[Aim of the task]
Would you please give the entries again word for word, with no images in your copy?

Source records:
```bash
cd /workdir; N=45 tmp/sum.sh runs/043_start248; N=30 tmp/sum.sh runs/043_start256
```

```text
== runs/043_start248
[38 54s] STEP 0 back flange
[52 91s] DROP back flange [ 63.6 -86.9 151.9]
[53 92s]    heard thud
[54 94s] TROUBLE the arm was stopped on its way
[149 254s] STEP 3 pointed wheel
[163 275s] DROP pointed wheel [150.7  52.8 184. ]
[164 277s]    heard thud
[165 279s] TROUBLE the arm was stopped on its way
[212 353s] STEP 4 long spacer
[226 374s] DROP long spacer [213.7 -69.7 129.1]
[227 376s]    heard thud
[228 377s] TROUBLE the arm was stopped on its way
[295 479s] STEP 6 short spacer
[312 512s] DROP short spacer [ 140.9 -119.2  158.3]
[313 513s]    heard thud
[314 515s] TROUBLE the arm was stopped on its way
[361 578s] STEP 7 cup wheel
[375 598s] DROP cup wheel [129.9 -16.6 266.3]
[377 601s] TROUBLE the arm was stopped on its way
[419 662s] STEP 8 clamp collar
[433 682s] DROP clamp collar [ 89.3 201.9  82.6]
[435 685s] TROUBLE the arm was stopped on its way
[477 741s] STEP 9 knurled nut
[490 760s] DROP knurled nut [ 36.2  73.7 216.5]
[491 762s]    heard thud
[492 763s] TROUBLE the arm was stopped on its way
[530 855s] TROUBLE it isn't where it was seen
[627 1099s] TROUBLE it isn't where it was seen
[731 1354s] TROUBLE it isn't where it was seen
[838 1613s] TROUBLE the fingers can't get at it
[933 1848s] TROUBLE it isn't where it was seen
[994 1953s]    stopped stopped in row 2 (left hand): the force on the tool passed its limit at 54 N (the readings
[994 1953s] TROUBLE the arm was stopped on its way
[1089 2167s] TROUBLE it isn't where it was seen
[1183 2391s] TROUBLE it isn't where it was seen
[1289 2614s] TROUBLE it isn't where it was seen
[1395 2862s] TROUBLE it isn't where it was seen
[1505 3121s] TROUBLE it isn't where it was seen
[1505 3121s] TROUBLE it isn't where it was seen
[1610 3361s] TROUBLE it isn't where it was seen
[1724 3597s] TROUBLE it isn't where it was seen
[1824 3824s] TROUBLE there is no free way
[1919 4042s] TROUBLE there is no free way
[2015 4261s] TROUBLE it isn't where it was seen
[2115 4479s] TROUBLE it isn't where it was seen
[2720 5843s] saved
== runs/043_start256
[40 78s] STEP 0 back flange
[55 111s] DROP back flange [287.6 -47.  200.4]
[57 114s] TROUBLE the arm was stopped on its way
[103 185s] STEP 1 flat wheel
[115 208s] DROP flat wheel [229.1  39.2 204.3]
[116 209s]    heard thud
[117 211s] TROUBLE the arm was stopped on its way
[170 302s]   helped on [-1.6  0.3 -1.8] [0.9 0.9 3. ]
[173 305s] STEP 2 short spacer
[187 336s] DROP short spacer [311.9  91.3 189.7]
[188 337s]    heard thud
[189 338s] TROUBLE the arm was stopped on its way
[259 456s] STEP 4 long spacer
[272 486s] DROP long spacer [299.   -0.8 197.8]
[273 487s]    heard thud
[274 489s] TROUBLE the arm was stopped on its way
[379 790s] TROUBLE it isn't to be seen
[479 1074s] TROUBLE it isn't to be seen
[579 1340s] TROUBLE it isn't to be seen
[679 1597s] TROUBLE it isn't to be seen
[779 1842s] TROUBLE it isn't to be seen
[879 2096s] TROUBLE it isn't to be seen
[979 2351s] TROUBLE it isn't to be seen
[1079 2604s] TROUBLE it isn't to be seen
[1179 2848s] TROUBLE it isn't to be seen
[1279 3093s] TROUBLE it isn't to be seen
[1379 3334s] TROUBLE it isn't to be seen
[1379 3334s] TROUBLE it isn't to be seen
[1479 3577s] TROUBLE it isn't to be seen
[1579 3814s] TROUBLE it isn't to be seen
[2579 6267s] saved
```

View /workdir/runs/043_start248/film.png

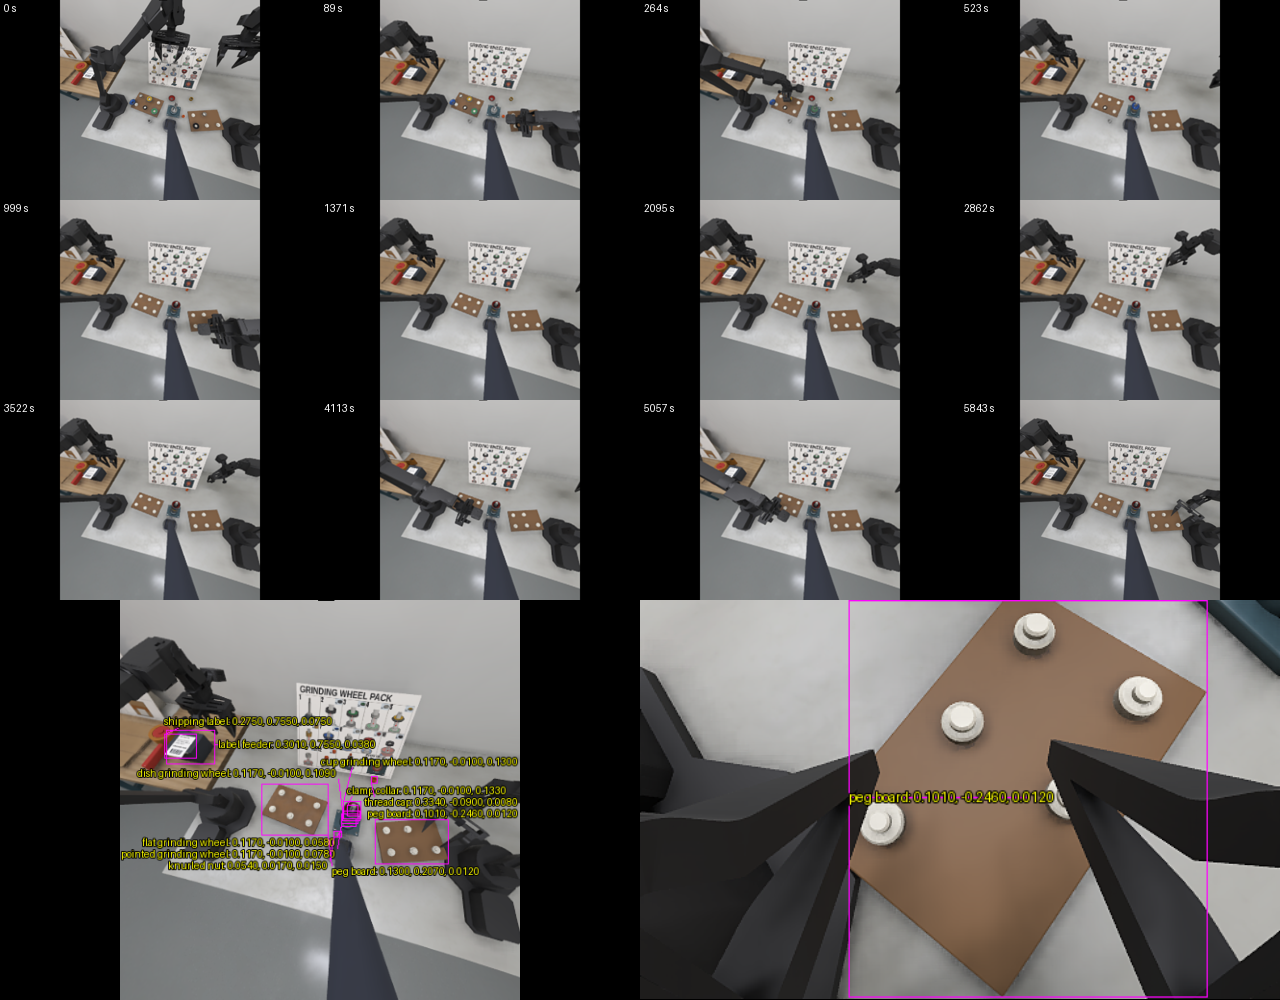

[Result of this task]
```bash
cd /workdir; N=45 tmp/sum.sh runs/043_start248; N=30 tmp/sum.sh runs/043_start256
```

```text
== runs/043_start248
[38 54s] STEP 0 back flange
[52 91s] DROP back flange [ 63.6 -86.9 151.9]
[53 92s]    heard thud
[54 94s] TROUBLE the arm was stopped on its way
[149 254s] STEP 3 pointed wheel
[163 275s] DROP pointed wheel [150.7  52.8 184. ]
[164 277s]    heard thud
[165 279s] TROUBLE the arm was stopped on its way
[212 353s] STEP 4 long spacer
[226 374s] DROP long spacer [213.7 -69.7 129.1]
[227 376s]    heard thud
[228 377s] TROUBLE the arm was stopped on its way
[295 479s] STEP 6 short spacer
[312 512s] DROP short spacer [ 140.9 -119.2  158.3]
[313 513s]    heard thud
[314 515s] TROUBLE the arm was stopped on its way
[361 578s] STEP 7 cup wheel
[375 598s] DROP cup wheel [129.9 -16.6 266.3]
[377 601s] TROUBLE the arm was stopped on its way
[419 662s] STEP 8 clamp collar
[433 682s] DROP clamp collar [ 89.3 201.9  82.6]
[435 685s] TROUBLE the arm was stopped on its way
[477 741s] STEP 9 knurled nut
[490 760s] DROP knurled nut [ 36.2  73.7 216.5]
[491 762s]    heard thud
[492 763s] TROUBLE the arm was stopped on its way
[530 855s] TROUBLE it isn't where it was seen
[627 1099s] TROUBLE it isn't where it was seen
[731 1354s] TROUBLE it isn't where it was seen
[838 1613s] TROUBLE the fingers can't get at it
[933 1848s] TROUBLE it isn't where it was seen
[994 1953s]    stopped stopped in row 2 (left hand): the force on the tool passed its limit at 54 N (the readings
[994 1953s] TROUBLE the arm was stopped on its way
[1089 2167s] TROUBLE it isn't where it was seen
[1183 2391s] TROUBLE it isn't where it was seen
[1289 2614s] TROUBLE it isn't where it was seen
[1395 2862s] TROUBLE it isn't where it was seen
[1505 3121s] TROUBLE it isn't where it was seen
[1505 3121s] TROUBLE it isn't where it was seen
[1610 3361s] TROUBLE it isn't where it was seen
[1724 3597s] TROUBLE it isn't where it was seen
[1824 3824s] TROUBLE there is no free way
[1919 4042s] TROUBLE there is no free way
[2015 4261s] TROUBLE it isn't where it was seen
[2115 4479s] TROUBLE it isn't where it was seen
[2720 5843s] saved
== runs/043_start256
[40 78s] STEP 0 back flange
[55 111s] DROP back flange [287.6 -47.  200.4]
[57 114s] TROUBLE the arm was stopped on its way
[103 185s] STEP 1 flat wheel
[115 208s] DROP flat wheel [229.1  39.2 204.3]
[116 209s]    heard thud
[117 211s] TROUBLE the arm was stopped on its way
[170 302s]   helped on [-1.6  0.3 -1.8] [0.9 0.9 3. ]
[173 305s] STEP 2 short spacer
[187 336s] DROP short spacer [311.9  91.3 189.7]
[188 337s]    heard thud
[189 338s] TROUBLE the arm was stopped on its way
[259 456s] STEP 4 long spacer
[272 486s] DROP long spacer [299.   -0.8 197.8]
[273 487s]    heard thud
[274 489s] TROUBLE the arm was stopped on its way
[379 790s] TROUBLE it isn't to be seen
[479 1074s] TROUBLE it isn't to be seen
[579 1340s] TROUBLE it isn't to be seen
[679 1597s] TROUBLE it isn't to be seen
[779 1842s] TROUBLE it isn't to be seen
[879 2096s] TROUBLE it isn't to be seen
[979 2351s] TROUBLE it isn't to be seen
[1079 2604s] TROUBLE it isn't to be seen
[1179 2848s] TROUBLE it isn't to be seen
[1279 3093s] TROUBLE it isn't to be seen
[1379 3334s] TROUBLE it isn't to be seen
[1379 3334s] TROUBLE it isn't to be seen
[1479 3577s] TROUBLE it isn't to be seen
[1579 3814s] TROUBLE it isn't to be seen
[2579 6267s] saved
```

View /workdir/runs/043_start248/film.png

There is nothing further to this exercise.